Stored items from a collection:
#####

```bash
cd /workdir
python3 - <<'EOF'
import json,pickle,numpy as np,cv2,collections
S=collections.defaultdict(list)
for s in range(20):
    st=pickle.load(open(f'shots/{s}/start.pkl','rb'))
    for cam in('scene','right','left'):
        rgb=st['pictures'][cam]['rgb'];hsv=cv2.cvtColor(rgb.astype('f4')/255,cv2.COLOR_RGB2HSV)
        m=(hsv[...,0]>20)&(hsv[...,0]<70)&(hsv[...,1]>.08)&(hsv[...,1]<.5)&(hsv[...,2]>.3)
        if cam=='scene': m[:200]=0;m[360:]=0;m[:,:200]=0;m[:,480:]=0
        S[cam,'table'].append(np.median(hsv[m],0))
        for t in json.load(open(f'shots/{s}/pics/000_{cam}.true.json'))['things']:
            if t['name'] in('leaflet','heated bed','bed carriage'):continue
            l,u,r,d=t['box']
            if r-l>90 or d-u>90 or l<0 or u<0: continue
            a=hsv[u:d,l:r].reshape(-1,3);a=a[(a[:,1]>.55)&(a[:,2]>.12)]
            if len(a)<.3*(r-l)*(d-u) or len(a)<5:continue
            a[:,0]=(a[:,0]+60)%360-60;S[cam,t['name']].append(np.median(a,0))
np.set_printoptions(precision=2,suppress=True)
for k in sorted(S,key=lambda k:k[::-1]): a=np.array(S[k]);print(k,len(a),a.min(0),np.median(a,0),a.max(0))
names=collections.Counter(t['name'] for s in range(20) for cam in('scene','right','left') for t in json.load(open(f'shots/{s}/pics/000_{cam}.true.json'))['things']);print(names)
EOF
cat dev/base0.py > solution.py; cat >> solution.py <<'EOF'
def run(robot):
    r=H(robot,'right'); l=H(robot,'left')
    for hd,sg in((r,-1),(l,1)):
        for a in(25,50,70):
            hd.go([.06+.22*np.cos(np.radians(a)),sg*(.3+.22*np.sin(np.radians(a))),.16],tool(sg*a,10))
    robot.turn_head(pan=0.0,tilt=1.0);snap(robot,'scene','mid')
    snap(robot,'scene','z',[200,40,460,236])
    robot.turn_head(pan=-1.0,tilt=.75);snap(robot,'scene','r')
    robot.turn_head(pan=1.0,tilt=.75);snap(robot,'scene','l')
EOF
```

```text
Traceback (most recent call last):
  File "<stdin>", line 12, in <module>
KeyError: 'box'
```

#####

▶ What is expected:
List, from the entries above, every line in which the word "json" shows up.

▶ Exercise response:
import json,pickle,numpy as np,cv2,collections
        for t in json.load(open(f'shots/{s}/pics/000_{cam}.true.json'))['things']:
names=collections.Counter(t['name'] for s in range(20) for cam in('scene','right','left') for t in json.load(open(f'shots/{s}/pics/000_{cam}.true.json'))['things']);print(names)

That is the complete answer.